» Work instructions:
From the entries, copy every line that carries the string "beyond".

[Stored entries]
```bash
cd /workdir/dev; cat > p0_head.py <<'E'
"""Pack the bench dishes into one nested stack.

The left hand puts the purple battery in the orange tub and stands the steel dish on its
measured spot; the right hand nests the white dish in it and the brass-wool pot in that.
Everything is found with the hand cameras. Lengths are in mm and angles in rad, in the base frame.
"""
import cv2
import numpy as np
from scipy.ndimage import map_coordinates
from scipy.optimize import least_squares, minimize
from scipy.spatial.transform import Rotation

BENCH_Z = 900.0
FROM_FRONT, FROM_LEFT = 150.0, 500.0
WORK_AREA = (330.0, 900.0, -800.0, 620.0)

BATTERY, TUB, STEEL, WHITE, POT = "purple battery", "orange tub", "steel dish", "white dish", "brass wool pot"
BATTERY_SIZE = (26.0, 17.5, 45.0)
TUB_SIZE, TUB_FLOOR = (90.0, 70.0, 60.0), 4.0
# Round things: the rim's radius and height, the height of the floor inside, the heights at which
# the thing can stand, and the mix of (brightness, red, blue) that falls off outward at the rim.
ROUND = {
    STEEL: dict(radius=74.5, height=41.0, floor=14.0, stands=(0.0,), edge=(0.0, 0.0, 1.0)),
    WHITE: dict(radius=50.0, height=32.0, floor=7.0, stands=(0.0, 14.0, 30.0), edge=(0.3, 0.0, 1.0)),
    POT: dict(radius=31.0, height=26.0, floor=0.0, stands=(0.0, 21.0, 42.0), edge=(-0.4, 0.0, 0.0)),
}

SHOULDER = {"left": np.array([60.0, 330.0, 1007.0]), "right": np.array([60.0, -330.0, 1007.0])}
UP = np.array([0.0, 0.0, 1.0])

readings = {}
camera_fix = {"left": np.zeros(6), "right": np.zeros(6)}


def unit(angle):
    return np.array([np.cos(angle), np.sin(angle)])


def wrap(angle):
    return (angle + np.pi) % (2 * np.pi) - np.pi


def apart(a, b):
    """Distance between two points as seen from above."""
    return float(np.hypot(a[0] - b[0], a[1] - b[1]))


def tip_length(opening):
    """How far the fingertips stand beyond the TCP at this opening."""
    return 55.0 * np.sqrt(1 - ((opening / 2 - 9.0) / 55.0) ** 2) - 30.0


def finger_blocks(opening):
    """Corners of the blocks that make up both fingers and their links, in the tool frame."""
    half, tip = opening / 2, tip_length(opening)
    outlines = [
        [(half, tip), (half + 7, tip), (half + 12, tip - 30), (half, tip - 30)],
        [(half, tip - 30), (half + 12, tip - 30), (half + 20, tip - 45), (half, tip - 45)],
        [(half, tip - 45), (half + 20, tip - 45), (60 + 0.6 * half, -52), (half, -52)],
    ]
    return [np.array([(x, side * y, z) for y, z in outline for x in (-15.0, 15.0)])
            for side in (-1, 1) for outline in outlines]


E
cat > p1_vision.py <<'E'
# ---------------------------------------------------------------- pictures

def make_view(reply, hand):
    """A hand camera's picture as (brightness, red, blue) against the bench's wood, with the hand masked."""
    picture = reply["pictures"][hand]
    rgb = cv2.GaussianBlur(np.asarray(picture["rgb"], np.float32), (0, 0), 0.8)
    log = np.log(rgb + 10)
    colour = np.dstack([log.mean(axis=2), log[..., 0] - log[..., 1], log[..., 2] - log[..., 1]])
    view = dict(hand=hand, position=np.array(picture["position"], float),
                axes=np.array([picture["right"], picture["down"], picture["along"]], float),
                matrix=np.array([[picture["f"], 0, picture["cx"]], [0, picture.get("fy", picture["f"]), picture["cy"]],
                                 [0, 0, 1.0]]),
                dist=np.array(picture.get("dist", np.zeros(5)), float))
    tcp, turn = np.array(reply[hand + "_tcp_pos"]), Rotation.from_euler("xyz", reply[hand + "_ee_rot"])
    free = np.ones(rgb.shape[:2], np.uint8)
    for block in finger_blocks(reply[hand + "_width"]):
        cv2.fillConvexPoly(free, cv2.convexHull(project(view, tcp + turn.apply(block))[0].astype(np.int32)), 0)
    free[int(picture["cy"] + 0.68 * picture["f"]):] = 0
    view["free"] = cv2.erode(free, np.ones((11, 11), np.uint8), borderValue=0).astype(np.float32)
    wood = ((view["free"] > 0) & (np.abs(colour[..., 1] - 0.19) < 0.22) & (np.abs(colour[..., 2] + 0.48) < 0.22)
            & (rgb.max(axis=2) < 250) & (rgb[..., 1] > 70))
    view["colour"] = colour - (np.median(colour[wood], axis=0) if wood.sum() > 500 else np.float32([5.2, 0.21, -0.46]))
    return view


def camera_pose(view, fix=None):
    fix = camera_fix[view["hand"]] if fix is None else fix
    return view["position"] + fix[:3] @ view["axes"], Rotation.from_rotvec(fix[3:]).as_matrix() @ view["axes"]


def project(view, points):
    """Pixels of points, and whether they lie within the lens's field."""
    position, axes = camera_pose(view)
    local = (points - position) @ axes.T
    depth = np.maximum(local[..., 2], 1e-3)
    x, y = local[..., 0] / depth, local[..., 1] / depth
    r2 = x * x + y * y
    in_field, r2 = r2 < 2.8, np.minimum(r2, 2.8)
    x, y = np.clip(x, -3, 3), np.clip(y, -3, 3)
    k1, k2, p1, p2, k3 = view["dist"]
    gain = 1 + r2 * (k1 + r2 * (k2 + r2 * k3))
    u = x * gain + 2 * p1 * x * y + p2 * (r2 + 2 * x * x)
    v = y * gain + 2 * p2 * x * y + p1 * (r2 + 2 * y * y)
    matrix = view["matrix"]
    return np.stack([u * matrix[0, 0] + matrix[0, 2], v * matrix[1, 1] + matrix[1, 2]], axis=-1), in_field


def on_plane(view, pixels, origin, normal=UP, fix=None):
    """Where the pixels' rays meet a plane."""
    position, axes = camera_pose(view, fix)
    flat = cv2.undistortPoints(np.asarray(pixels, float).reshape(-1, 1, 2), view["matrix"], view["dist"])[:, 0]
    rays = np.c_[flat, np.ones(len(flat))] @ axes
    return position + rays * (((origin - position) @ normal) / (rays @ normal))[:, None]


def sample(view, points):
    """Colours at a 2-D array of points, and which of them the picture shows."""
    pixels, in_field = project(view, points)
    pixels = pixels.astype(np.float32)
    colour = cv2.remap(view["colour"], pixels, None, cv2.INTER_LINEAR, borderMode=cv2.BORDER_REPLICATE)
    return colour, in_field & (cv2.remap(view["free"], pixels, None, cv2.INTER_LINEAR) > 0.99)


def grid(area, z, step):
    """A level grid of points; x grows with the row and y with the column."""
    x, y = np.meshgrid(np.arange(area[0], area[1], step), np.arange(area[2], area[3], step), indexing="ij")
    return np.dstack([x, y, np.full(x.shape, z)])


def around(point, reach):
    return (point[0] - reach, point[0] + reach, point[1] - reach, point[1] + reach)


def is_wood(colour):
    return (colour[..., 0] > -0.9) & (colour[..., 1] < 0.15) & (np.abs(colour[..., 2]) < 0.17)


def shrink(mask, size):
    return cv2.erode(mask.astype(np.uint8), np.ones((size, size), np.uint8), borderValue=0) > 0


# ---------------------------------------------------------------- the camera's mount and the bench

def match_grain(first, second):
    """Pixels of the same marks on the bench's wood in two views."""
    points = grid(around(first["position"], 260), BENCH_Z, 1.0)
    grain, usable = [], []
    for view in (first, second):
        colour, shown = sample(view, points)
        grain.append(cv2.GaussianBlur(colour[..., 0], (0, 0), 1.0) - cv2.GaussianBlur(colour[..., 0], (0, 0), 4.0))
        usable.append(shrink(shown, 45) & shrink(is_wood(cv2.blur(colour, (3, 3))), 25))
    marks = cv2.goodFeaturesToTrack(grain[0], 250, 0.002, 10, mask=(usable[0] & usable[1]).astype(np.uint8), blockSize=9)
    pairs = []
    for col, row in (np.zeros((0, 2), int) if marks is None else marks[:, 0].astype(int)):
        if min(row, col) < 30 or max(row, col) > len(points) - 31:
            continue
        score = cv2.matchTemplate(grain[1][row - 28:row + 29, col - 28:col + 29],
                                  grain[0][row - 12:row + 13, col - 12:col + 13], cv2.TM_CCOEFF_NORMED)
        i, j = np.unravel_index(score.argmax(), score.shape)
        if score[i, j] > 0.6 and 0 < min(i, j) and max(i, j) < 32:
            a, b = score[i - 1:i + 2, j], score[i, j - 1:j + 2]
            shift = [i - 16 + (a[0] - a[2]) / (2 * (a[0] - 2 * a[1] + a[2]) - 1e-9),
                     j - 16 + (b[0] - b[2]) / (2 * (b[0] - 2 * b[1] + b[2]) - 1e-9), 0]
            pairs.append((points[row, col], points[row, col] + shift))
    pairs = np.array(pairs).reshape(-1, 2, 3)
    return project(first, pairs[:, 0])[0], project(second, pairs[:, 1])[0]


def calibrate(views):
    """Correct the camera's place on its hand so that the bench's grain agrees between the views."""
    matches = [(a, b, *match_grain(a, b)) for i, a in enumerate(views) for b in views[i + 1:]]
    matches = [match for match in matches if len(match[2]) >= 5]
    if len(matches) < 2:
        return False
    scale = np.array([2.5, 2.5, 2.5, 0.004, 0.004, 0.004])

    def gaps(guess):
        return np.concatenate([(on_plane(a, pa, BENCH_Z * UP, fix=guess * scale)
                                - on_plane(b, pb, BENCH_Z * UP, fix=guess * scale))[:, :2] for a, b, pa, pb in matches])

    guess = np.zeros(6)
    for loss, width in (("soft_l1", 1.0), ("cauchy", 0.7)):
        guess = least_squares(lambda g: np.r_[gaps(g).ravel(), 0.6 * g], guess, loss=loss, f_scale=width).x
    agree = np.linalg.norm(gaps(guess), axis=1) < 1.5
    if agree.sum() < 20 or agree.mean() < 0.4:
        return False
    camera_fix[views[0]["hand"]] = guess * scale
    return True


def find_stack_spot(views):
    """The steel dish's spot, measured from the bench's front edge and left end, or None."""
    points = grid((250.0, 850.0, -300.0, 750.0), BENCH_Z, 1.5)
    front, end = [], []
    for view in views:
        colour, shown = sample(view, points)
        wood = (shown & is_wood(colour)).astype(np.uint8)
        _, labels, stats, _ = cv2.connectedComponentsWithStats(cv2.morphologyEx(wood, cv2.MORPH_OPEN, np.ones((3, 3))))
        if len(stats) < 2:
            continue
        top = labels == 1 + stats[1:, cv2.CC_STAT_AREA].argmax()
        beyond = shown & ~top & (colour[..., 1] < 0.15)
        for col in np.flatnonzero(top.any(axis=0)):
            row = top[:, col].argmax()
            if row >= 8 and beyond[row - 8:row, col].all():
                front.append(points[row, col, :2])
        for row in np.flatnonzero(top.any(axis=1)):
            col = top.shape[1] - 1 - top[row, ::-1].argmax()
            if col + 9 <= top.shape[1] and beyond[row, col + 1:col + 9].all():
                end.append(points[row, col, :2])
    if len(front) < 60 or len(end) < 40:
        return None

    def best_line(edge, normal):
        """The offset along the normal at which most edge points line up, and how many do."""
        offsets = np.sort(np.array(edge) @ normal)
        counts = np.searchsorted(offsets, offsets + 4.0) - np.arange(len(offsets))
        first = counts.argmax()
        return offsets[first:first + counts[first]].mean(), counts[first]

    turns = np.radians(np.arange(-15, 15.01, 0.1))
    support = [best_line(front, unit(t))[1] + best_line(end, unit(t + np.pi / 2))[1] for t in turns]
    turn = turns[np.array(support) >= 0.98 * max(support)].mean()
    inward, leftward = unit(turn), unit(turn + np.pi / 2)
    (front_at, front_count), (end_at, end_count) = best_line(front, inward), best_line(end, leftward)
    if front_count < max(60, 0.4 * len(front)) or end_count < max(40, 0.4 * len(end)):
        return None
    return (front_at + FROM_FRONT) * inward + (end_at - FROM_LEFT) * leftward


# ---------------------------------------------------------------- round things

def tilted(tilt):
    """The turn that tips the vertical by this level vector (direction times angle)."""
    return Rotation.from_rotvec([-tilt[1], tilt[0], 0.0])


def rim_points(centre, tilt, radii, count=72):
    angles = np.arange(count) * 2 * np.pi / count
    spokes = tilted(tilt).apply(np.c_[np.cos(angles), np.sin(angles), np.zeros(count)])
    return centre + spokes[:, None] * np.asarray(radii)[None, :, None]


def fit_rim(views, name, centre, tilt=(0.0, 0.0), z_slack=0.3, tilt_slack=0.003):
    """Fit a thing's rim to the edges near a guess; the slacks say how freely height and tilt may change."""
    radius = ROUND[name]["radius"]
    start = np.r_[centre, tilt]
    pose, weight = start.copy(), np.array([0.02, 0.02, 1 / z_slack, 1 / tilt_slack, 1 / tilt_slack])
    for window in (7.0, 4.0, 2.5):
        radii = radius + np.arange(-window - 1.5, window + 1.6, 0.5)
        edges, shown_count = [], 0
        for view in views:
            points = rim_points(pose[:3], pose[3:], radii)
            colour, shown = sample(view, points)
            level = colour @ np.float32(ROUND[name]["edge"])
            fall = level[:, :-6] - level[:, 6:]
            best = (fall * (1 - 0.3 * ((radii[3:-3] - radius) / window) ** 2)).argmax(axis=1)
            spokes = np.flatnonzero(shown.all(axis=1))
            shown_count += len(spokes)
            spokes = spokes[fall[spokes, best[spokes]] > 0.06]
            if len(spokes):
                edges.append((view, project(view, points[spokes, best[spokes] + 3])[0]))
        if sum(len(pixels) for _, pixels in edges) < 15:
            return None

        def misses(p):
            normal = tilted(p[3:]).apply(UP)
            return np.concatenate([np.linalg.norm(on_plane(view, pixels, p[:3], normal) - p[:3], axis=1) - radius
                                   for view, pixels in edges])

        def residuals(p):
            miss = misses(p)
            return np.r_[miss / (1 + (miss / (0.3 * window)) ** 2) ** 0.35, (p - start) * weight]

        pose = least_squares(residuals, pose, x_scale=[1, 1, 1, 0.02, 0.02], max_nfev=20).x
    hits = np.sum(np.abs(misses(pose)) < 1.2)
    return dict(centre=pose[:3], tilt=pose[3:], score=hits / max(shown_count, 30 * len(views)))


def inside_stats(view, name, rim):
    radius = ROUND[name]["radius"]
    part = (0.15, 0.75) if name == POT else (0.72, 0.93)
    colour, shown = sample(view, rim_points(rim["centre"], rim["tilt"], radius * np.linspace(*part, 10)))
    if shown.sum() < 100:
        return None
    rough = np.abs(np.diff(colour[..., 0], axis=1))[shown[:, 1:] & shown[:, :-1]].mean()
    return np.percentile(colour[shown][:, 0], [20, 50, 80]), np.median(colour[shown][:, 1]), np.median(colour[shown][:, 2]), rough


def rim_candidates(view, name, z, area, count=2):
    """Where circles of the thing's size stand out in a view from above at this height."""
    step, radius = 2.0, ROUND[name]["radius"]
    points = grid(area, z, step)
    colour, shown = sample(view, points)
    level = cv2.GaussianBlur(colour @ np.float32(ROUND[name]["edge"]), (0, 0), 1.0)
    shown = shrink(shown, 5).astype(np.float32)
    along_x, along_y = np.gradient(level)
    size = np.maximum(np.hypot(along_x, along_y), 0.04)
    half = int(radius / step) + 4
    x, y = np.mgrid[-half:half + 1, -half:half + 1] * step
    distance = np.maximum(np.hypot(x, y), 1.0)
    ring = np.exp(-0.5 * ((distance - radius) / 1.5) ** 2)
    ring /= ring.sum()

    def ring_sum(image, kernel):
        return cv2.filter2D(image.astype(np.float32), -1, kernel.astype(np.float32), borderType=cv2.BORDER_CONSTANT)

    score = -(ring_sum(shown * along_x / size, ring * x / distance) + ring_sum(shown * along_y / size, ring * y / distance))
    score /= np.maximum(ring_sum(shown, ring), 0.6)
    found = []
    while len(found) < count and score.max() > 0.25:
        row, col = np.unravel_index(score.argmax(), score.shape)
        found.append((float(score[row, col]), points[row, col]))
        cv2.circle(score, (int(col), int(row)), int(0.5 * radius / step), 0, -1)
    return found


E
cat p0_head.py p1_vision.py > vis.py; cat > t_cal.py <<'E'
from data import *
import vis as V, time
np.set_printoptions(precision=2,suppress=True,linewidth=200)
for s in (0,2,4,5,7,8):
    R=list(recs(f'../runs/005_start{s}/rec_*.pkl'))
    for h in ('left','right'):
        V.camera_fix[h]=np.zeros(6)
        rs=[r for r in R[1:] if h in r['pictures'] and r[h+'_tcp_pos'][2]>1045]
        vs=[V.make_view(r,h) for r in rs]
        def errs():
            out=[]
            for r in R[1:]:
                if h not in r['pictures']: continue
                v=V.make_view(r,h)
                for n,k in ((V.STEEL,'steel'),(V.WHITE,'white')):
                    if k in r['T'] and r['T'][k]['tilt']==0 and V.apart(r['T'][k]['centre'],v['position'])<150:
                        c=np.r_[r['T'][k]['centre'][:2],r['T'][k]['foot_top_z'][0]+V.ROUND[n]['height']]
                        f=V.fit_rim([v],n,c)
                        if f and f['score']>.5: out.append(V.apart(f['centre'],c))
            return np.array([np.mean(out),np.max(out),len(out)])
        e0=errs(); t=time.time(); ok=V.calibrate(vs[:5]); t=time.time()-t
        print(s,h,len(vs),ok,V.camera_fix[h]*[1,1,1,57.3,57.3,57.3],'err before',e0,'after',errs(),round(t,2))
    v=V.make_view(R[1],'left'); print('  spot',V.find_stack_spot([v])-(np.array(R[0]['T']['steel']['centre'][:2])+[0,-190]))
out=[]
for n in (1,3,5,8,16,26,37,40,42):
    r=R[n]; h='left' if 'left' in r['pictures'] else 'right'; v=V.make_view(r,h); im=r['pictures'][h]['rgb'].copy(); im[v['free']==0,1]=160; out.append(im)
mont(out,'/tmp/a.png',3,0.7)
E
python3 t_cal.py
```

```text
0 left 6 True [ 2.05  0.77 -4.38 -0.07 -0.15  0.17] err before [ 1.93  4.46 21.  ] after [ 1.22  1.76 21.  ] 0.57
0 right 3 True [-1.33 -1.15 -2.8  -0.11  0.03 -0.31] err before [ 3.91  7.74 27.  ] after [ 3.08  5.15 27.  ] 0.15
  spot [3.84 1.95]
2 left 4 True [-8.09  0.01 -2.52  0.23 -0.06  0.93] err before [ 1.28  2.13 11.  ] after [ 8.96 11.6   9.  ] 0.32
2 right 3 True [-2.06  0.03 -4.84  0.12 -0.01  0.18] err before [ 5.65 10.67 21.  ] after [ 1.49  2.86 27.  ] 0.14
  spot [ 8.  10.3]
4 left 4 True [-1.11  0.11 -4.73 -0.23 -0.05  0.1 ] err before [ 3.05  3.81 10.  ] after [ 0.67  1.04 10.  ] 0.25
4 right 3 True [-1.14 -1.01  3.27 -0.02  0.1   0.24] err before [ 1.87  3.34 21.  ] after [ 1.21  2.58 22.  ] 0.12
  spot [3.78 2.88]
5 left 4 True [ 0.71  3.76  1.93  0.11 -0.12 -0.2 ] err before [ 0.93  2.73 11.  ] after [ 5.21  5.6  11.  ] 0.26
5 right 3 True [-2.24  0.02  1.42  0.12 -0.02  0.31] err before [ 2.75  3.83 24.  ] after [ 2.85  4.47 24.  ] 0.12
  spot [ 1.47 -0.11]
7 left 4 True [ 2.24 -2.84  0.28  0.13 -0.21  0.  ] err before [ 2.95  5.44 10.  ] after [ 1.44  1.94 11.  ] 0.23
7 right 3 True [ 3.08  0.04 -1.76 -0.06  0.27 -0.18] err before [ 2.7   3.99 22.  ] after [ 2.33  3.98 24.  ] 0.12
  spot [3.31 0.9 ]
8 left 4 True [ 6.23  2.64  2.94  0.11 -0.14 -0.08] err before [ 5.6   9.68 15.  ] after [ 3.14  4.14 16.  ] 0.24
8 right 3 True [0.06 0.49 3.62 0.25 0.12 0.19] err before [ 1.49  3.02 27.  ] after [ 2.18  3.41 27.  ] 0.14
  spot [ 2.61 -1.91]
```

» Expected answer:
    """How far the fingertips stand beyond the TCP at this opening."""
        beyond = shown & ~top & (colour[..., 1] < 0.15)
            if row >= 8 and beyond[row - 8:row, col].all():
            if col + 9 <= top.shape[1] and beyond[row, col + 1:col + 9].all():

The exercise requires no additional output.